Bei der Fertigung nimmt der Remscheider Hobel-Hersteller alles selbst in die Hand. Sowohl der Hobelkörper als auch das Hobeleisen werden im eigenen Betrieb gefertigt.


Bei der Fertigung nimmt der Remscheider Hobel-Hersteller alles selbst in die Hand. Sowohl der Hobelkörper als auch das Hobeleisen werden im eigenen Betrieb gefertigt.

Volle Kontrolle im Hause Emmerich: Bei der Fertigung nehmen die Remscheider alles selbst in die Hand. Sowohl der Hobelkörper als auch das Hobeleisen werden im eigenen Betrieb gefertigt. "Die Hobeleisen stellen wir aus warmgewalzten, etwa drei Millimeter starken Platten her", erläutert Hans-Jörg Emmerich die Produktion. Das mit Chrom-Vanadium legierte Material zeichne sich durch eine hohe Walzhärte (25 bis 30 Rockwell-Härte) aus. "Auf Excenterpressen werden die Hobeleisen-Rohlinge geschnitten und gelocht, danach gerichtet, gehärtet und angelassen", wiederholt Emmerich das Herstellungsverfahren. Das Härten müsse sehr sorgsam geschehen, damit keine Rissbildungen auftreten. Bei der Produktion wird zunächst eine Anspringhärte von etwa 66 Härte nach Rockwell erreicht: "Aber das wäre für Hobeleisen viel zu hart", fügt Hobel-Kenner Emmerich hinzu. Bei etwa 200 Grad müssen die Rohlinge daher in einem Anlassoffen schwitzen. So verliert das Material noch mal vier Zähler auf der Rockwell-Skala. Die Endhärte von 62 HRc sei ideal für gute Hobeleisen, weiß E.C. Emmerich. Und da sprechen über 150 Jahre Erfahrung.

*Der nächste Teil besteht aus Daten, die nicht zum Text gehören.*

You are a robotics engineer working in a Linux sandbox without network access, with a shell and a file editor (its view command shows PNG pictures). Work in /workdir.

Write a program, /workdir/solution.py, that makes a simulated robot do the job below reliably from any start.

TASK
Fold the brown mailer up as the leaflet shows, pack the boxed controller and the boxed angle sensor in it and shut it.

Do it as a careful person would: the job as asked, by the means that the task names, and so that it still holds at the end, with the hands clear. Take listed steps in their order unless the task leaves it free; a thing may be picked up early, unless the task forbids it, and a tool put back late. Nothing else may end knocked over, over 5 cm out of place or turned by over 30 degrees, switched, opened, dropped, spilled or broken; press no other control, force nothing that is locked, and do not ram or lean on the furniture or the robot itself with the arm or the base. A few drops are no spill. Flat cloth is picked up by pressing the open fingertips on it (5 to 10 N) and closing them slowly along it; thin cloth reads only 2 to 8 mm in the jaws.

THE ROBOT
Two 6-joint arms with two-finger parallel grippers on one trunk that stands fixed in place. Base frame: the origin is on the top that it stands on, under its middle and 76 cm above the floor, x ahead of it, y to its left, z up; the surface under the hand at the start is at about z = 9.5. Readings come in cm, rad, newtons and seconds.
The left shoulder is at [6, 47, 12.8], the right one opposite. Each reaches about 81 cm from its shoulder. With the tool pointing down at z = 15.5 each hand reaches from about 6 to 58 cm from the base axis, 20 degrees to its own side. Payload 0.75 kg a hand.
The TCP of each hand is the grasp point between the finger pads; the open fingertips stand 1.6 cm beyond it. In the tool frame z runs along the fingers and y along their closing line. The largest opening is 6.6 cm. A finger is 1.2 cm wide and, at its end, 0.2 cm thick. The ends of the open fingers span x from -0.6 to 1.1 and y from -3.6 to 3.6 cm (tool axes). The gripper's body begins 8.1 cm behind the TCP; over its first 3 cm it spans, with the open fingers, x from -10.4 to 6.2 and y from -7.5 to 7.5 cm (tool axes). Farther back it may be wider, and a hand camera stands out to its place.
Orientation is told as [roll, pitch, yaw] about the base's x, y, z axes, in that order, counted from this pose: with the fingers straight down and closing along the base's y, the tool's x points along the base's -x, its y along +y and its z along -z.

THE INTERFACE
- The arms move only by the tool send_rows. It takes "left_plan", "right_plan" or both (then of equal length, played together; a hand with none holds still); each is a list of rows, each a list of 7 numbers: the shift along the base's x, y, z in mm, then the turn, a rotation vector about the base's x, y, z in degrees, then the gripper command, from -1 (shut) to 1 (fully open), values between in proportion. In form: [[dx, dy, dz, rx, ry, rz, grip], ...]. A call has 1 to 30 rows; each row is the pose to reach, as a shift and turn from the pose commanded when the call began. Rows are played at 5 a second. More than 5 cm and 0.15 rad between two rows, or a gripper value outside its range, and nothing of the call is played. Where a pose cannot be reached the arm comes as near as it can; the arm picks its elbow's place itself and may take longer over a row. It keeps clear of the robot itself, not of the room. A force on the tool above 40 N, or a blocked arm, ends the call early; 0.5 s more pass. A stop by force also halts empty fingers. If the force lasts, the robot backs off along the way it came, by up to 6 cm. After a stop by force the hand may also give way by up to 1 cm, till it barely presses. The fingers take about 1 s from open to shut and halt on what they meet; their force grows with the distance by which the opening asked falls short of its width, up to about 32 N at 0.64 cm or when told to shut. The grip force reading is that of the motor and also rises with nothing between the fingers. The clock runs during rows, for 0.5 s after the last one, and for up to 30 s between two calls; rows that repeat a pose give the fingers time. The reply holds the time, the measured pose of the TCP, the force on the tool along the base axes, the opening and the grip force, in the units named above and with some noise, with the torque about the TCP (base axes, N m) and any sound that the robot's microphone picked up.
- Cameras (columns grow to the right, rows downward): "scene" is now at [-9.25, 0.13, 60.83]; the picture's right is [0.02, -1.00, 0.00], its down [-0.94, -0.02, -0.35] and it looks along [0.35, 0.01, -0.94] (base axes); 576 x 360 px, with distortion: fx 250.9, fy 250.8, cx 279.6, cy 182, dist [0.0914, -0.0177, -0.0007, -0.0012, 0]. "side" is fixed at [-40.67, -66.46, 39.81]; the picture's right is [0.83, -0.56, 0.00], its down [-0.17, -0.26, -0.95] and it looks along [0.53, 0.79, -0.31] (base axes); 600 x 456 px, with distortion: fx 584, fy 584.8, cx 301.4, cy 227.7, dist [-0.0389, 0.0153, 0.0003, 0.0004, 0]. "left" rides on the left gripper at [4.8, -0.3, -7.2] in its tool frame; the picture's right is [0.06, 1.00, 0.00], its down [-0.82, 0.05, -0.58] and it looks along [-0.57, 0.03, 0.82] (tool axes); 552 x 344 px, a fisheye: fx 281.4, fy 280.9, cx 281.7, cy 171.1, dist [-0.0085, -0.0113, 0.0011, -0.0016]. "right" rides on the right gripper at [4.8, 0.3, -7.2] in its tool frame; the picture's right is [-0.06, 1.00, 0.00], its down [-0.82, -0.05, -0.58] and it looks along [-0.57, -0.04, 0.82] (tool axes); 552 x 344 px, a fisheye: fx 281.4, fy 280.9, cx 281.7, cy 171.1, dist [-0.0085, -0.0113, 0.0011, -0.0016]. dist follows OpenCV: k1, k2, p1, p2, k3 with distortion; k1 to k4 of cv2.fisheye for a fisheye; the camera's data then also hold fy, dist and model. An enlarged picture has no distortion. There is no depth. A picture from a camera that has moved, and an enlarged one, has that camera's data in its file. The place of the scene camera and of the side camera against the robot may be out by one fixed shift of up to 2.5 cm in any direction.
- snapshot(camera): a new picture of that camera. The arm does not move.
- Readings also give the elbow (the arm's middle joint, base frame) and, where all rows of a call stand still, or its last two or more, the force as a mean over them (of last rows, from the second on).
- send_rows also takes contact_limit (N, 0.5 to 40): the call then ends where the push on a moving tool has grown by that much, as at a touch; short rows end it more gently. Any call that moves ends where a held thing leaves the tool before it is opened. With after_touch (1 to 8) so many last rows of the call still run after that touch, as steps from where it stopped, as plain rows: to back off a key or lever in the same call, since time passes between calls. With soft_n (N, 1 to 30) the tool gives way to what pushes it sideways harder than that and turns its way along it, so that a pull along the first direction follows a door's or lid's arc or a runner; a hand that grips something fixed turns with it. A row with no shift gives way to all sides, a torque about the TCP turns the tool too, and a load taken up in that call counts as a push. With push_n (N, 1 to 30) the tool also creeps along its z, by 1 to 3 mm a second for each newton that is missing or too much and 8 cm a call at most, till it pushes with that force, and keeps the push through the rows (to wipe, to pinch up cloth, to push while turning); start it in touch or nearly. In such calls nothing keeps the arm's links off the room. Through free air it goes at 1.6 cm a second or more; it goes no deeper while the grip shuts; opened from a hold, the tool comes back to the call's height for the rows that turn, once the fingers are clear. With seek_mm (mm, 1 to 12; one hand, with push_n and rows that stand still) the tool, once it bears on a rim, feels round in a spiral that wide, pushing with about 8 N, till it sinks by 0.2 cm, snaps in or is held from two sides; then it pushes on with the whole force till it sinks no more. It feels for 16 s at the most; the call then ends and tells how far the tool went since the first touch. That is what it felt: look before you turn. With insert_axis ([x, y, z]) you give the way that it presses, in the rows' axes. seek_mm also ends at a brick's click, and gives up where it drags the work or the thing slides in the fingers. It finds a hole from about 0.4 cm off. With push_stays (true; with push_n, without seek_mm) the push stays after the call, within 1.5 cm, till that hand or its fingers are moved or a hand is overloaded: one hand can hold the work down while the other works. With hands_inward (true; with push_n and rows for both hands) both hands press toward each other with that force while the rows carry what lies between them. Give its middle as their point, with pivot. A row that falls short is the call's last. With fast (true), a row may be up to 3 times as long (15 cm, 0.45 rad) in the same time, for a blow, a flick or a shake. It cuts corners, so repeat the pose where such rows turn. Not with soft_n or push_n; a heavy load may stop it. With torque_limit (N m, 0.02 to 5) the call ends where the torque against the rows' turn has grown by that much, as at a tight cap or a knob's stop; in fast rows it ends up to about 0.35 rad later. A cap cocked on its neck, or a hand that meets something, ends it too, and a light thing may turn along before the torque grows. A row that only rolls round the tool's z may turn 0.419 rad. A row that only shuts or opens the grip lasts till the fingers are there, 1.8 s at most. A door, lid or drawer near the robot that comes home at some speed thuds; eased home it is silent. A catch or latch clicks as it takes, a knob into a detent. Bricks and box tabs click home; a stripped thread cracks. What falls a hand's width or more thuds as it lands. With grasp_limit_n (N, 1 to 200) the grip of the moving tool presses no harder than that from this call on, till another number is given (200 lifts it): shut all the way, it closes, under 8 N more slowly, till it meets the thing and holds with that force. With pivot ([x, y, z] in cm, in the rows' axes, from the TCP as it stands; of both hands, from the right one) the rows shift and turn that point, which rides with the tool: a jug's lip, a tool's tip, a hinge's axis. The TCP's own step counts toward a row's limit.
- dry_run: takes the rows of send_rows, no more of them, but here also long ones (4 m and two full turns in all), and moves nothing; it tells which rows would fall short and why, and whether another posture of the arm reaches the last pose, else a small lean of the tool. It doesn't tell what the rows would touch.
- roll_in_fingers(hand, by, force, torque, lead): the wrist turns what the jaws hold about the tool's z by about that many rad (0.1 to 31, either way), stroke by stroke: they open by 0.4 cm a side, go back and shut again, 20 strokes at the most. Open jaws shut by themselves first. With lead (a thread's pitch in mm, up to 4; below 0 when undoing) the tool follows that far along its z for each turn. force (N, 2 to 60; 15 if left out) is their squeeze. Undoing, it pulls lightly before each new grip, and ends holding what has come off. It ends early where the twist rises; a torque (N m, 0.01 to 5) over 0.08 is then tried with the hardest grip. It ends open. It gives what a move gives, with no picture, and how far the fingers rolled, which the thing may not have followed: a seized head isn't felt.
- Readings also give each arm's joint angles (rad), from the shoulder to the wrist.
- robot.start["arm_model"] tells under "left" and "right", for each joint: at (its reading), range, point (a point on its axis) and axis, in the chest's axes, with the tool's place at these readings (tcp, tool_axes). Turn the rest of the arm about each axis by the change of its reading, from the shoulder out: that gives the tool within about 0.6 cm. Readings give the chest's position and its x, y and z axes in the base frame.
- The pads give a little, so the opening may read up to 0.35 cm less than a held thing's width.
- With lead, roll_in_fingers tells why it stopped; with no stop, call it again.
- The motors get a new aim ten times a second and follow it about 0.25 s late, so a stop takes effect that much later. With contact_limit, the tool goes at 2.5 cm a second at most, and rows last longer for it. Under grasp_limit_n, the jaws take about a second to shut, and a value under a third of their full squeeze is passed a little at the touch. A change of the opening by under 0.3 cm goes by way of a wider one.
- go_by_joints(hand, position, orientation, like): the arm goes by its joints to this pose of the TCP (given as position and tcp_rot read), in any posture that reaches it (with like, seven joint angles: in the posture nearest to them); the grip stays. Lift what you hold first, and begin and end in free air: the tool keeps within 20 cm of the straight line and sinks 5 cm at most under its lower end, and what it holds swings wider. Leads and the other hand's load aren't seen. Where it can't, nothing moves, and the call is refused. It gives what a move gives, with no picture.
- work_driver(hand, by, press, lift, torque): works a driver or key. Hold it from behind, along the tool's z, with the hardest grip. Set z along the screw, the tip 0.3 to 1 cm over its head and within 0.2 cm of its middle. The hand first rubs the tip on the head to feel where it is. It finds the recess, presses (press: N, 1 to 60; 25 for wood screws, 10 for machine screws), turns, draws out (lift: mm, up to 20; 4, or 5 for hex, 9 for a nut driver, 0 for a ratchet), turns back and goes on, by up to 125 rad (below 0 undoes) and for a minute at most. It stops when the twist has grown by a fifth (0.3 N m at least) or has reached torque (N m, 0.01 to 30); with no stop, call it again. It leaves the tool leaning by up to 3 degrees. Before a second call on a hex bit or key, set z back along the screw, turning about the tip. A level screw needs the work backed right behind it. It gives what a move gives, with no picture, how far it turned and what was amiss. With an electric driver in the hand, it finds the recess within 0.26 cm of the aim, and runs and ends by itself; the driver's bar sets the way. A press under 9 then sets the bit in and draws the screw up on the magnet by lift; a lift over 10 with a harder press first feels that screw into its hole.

Bei E.C.E.-Hobeln gilt abschließend: Auspacken und gleich loslegen. Die Hobeleisen sind abge­zogen und einsatzbereit. Und die Endkontrolle bei E.C.E. würde sogar feststellen wenn sich Späne verklemmen. Denn: "Das Vergnügen an gutem Werkzeug" will Emmerich seinen Kunden bescheren.